After that, Novak and Mariah just looked at each other for a long moment. Didn’t say anything else. Mariah looked uneasy. Novak tried to reassure her. “I’m going after Emma, Mariah. She’s not going to get away with what she did to you. I’m gonna take her down and anybody else who’s with her.” He waited, expecting her to quote some kind of law-enforcement crap about fair trials and guilty until proven innocent. Like Claire Morgan had done on occasion. But Mariah didn’t.
“Well, good. All power to you. Wish I could go along.”
Novak considered her for a moment and then he pulled the rocking chair up close beside the bed. He picked up her hand. He looked down at the bandages as he spoke. The gauze was spotted red from a reopened cut. “I was wrong about you, Mariah. I’m sorry for the way I treated you when you showed up here. I was out of line.”
Mariah gave a soft laugh. “Oh, no, I deserved what you dished out. I did. And you were right to suspect me, you know. I was lying to you then, from the get-go, and ever since I pulled up at your front door. Guess I’m the one who should apologize. I misled you. The entire time. On purpose. I was ordered to do that, but please know that I didn’t like it. From the beginning, I told them that I didn’t think you’d fall for my story without being suspicious of my motives. And you didn’t.”
Novak nodded, and then he asked her the one question that he’d been mulling over in his head for days. “Why not just tell me the truth when you got here? I would’ve helped you. I might not have liked it, but I would have done it.”
“I didn’t think you would, not based on our past relationship. I needed somebody here in the U.S. who I knew I could trust to go up there with me, to stay close and have my back. And I was under very strict orders. It was a covert operation and I was to remain undercover to everybody but the assigned FBI agents. I couldn’t tell you. I just couldn’t. Not without jeopardizing my career.”
“You had two FBI guys backing you
up. Why come to me?”
Mariah hesitated, would not look at him, just stared down at her lap. “Okay, I’m just going to have to say it.” She stopped there again, very reluctant to say whatever was coming next. “It’s just that I wanted to see you again. It had been so long. I wanted to see how you were doing. Okay, there, I admitted it. Stupid, huh?” She laughed a little, but it sounded unsure and embarrassed. Her eyes were searching his face now. “But I also knew you could take care of yourself, and me, too, if I got myself into trouble. I remember that about you, and ASIO researched you thoroughly before I was allowed to approach you. My superiors were quite impressed with you.”
Mariah paused again, licked her dry lips, already getting weary. “Those two guys were also told to stand down by their SAC unless I was in imminent danger of being killed. It was only a courtesy to ASIO, with no promises made and deniability always intact.” She smiled again. Just a tiny curve of her lips. “That was only in case I went down hard and caused an international incident. Actually, they were more worried about your taking me down than the bad guys. They sensed we had some issues. You, more than me.”
“I understand that you had to do what you had to do.

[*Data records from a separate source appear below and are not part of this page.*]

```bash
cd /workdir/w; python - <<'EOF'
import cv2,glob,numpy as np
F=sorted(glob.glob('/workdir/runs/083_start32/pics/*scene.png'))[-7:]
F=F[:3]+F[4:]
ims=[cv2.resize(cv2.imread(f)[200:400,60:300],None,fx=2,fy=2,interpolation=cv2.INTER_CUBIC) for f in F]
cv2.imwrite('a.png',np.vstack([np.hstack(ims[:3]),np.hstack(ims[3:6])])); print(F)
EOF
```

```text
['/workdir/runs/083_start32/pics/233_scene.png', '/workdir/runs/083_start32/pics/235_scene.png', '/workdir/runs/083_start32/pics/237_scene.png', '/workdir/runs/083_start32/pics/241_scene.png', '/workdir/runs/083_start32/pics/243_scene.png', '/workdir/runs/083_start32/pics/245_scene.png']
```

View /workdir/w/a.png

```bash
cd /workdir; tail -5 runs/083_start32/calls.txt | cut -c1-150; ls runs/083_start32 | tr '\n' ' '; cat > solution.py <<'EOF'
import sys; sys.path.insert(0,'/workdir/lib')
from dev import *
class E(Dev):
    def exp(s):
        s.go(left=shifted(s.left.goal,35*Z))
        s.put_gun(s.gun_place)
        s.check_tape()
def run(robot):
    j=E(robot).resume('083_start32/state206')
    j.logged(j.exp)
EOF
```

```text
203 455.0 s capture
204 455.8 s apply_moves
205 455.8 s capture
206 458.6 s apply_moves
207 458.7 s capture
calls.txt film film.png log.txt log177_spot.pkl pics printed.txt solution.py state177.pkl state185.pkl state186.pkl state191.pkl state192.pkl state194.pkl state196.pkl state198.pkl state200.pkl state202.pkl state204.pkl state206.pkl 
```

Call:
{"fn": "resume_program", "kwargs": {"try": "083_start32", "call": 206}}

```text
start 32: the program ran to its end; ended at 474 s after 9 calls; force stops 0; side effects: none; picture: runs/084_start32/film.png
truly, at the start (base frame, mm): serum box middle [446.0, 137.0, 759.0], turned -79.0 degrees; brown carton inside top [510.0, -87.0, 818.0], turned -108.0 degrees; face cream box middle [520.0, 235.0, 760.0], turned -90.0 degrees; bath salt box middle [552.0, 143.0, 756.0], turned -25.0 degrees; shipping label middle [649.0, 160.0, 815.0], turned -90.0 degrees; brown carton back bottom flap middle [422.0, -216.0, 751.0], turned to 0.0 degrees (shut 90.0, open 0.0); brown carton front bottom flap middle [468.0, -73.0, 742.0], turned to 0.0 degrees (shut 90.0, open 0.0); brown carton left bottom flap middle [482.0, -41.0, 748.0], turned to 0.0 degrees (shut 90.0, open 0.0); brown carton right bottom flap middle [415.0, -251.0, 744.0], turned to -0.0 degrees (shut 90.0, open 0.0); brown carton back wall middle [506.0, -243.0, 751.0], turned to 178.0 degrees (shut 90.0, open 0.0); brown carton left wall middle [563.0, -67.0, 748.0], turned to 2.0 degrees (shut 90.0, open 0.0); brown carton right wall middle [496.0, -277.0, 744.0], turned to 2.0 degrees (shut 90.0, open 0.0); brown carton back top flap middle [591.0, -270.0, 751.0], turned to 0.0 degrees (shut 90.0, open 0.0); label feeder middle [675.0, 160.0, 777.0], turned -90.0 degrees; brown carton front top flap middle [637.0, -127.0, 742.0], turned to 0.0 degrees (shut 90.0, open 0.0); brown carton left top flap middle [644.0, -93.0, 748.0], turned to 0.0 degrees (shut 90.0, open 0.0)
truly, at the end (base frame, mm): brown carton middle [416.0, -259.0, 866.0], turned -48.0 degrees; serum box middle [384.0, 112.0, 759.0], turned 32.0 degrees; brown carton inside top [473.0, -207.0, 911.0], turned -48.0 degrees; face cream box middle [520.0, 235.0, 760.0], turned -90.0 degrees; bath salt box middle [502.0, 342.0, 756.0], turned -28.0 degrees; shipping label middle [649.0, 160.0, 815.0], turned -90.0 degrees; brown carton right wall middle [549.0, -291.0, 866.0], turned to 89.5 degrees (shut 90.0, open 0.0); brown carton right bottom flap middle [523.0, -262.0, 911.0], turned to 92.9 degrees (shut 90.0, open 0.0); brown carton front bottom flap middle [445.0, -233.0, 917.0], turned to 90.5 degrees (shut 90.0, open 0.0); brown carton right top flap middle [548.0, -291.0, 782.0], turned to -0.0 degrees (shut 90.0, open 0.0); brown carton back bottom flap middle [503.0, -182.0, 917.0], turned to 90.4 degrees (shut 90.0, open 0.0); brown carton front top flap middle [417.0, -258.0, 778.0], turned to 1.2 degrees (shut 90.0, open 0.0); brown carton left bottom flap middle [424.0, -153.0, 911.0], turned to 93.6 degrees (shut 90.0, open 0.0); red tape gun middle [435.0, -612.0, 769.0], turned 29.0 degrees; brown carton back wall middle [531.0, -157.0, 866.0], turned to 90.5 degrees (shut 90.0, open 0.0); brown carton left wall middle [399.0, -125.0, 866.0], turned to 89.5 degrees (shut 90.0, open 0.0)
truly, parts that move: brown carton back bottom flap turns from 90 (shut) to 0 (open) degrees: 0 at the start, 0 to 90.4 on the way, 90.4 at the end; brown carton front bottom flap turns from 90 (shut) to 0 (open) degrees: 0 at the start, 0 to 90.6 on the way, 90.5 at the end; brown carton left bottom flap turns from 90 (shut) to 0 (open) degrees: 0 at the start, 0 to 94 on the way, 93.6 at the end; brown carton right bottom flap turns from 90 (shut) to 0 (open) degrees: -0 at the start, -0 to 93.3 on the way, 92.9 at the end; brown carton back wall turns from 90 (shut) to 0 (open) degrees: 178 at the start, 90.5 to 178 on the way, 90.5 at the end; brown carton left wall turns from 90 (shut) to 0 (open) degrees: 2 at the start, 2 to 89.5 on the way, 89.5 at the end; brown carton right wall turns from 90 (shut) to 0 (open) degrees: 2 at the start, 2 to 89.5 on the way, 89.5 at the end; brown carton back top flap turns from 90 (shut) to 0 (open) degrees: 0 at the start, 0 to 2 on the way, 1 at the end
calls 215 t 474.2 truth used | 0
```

Right now, I’m working on getting you back home to Sydney as soon as possible. And Ryan, too. I’m looking for his paternal grandparents down there. No telling what Emma might do next. If she’s even interested in getting her kid back. He thinks she’s going to come get him. He told me this morning that she always comes and gets him. He’s scared of her.”
Mariah stiffened, looked fearful for an instant, but then tried to hide it. “Do you think she could find this place? As remote as it is?”
“It’s highly unlikely. So relax. You don’t need to be worrying about that right now. I’m here to stop her, if she tries anything. And she probably won’t risk it. She’ll be more interested in saving her own skin. She’s got accomplices helping her or she wouldn’t have gotten this far on her own. Probably some of Wilson’s men that she mesmerized and turned against him. She’s good at it.”